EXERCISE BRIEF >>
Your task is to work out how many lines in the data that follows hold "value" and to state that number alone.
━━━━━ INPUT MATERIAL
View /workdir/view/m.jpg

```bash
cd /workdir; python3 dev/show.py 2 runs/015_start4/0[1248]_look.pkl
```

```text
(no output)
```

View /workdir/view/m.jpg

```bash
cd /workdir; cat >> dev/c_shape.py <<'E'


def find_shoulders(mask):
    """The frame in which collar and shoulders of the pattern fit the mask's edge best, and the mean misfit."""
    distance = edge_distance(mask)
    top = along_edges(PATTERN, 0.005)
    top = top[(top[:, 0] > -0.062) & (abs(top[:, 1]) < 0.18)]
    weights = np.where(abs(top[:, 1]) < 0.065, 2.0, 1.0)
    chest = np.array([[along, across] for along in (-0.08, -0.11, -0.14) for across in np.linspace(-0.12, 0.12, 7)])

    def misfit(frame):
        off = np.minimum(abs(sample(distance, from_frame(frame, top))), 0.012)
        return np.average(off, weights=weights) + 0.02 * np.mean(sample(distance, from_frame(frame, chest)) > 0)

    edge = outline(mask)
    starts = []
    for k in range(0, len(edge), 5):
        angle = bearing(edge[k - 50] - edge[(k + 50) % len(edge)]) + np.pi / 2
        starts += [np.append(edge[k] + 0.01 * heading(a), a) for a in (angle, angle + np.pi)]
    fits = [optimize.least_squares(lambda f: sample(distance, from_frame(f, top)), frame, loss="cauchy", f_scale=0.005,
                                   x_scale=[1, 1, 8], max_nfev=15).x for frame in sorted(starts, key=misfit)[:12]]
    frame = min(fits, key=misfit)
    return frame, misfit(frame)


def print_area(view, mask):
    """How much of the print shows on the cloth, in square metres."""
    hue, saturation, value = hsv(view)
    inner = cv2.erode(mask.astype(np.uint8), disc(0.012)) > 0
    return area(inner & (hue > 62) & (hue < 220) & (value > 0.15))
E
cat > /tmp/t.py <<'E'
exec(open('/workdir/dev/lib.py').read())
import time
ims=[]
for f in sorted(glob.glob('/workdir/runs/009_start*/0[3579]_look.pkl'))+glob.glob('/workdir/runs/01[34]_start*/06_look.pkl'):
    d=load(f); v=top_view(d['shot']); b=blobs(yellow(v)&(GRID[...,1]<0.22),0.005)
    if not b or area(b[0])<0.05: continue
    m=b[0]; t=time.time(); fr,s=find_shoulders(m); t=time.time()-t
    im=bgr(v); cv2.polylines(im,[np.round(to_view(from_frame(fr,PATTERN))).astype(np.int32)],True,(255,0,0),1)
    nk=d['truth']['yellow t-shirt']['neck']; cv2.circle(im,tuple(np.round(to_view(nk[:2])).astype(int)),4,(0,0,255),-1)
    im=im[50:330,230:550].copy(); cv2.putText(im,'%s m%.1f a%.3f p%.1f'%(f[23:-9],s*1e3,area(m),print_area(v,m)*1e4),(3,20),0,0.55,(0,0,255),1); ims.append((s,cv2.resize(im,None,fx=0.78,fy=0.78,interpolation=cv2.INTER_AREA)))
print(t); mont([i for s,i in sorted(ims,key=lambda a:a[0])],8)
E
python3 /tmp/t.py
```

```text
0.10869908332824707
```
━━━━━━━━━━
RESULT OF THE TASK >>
2